Alternativa B — ❌ Incorreta
Atentado violento ao pudor: esse crime foi revogado pela Lei 12.015/2009, que unificou as condutas contra a dignidade sexual. Antes, o art. 214 do CP previa o atentado violento ao pudor, mas atualmente tais condutas (atos libidinosos diversos da conjunção carnal) são absorvidas pelo crime de estupro (art. 213) quando praticadas com violência ou grave ameaça, ou pela importunação sexual quando não há violência. Como não há violência ou grave ameaça, a conduta não se subsume ao estupro e muito menos ao antigo atentado violento ao pudor.
Alternativa C — ✅ Correta ⟵ GABARITO
Importunação sexual (art. 215-A CP): "Praticar contra alguém e sem a sua anuência ato libidinoso com o objetivo de satisfazer a própria lascívia ou a de terceiro." A masturbação realizada por Tício, mesmo que dissimulada (com o órgão escondido sob a blusa), constitui ato libidinoso praticado sem o consentimento de Joana, com o confessado intuito de satisfazer sua própria lascívia. Preenche todos os elementos do tipo: ação (ato libidinoso), ausência de anuência da vítima, finalidade específica (satisfação da lascívia). Independentemente de contato físico, o crime se consuma.
Alternativa D — ❌ Incorreta
Assédio sexual (art. 216-A CP): exige que o agente se aproveite de sua condição de superior hierárquico ou ascendência inerente ao exercício de emprego, cargo ou função para constranger a vítima com o intuito de obter vantagem ou favorecimento sexual. No transporte público, não há qualquer relação de hierarquia ou ascendência entre Tício e Joana. Portanto, o crime de assédio sexual não se aplica.
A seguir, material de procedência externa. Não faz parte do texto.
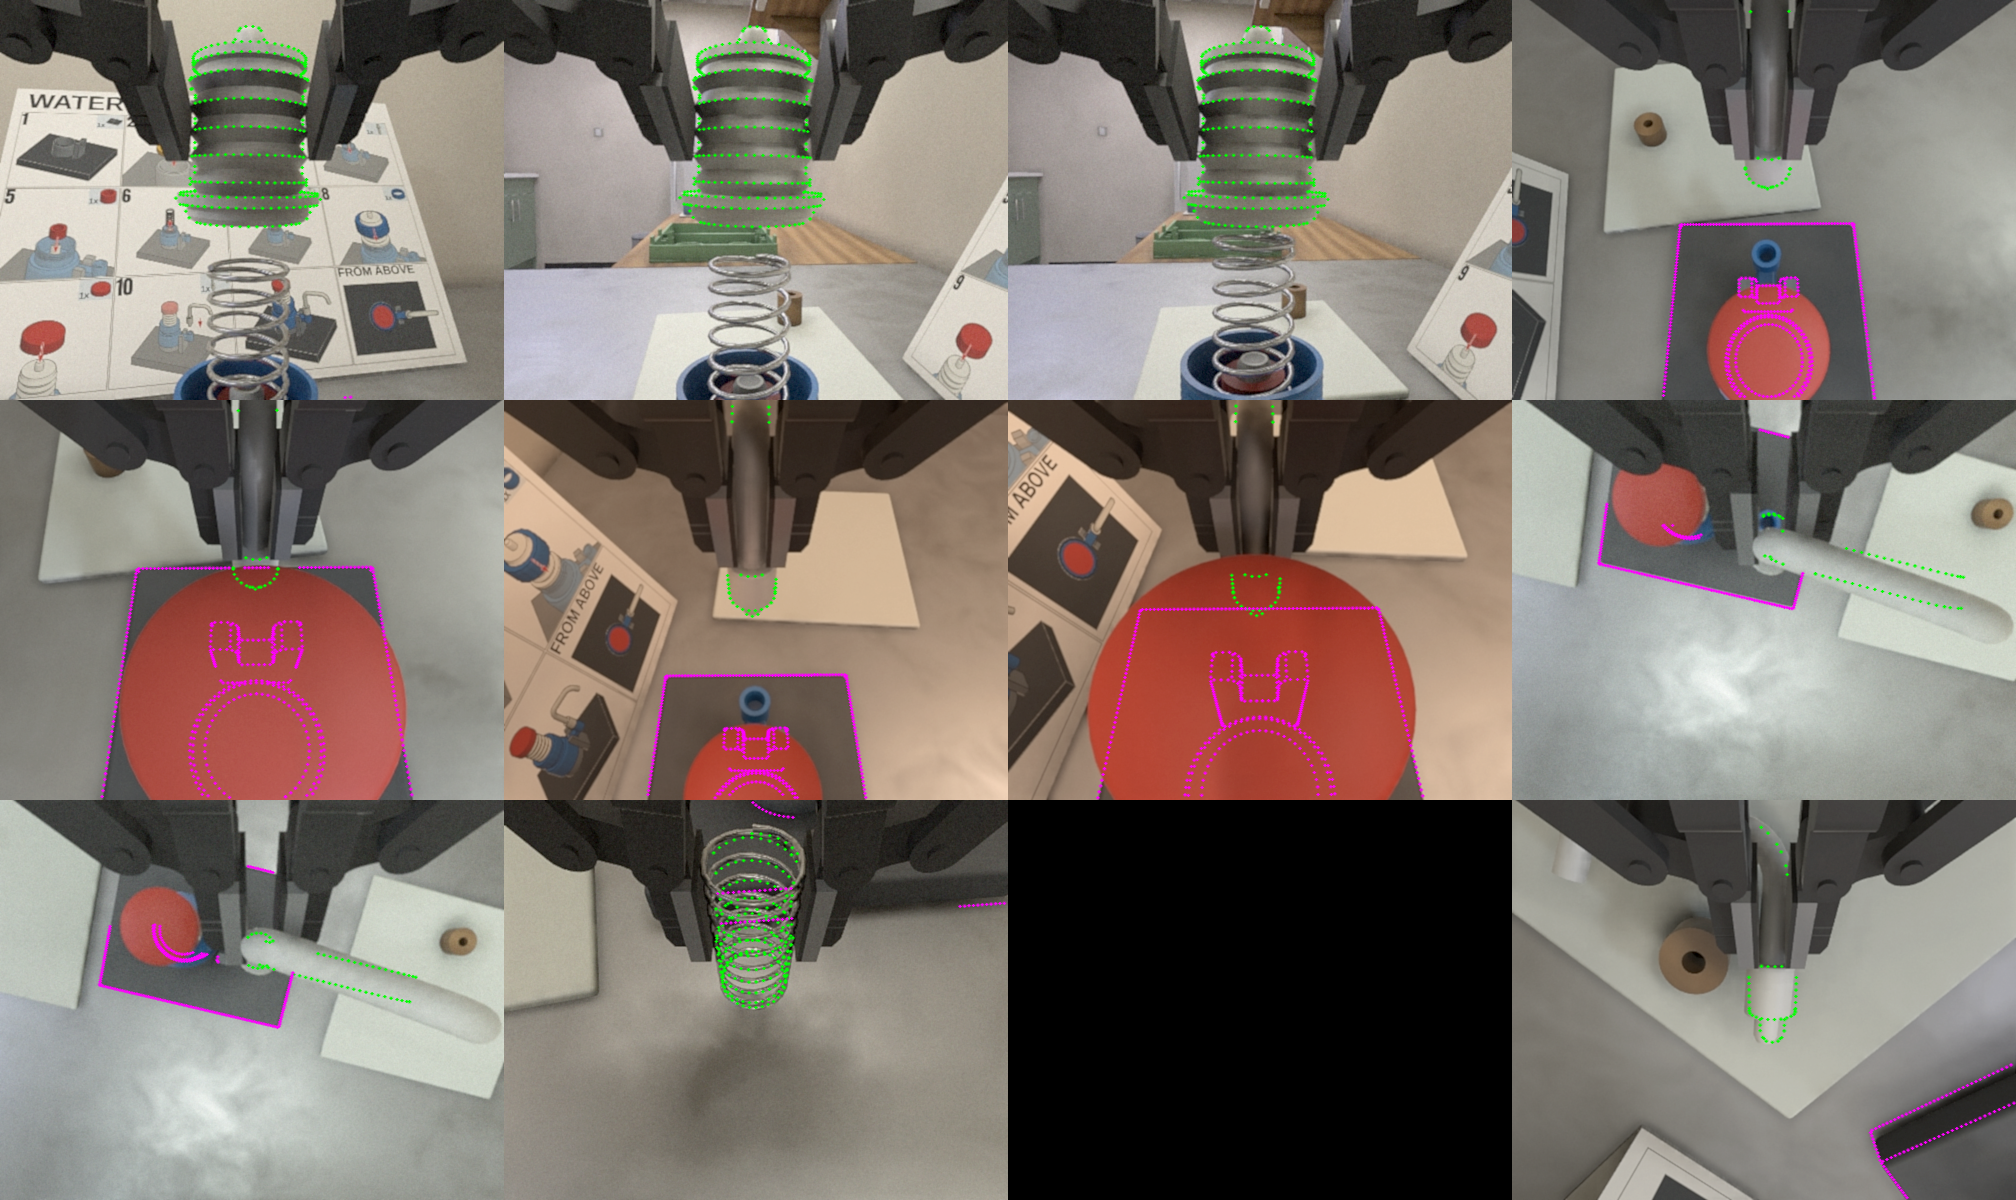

Alternativa E — ❌ Incorreta
Estupro (art. 213 CP): exige que o agente constranja a vítima à conjunção carnal ou a outro ato libidinoso mediante violência ou grave ameaça. Tício não usou violência nem ameaça; sua conduta foi dissimulada e não envolveu contato físico ou coação. A simples exposição da masturbação não configura violência física ou moral apta a caracterizar o estupro.
NÃO CAIA NESSA!
A inclusão da alternativa B (atentado violento ao pudor) é uma armadilha para candidatos que não se atualizaram quanto à revogação desse crime pela Lei 12.015/2009. Também pode haver confusão entre importunação sexual e assédio sexual, mas o assédio exige relação hierárquica. Memorize os elementos de cada tipo.
Conclusão: A única alternativa que descreve corretamente a conduta de Tício é a letra C (importunação sexual). As demais ou exigem elementos ausentes (fraude, violência, hierarquia) ou são referentes a crime revogado.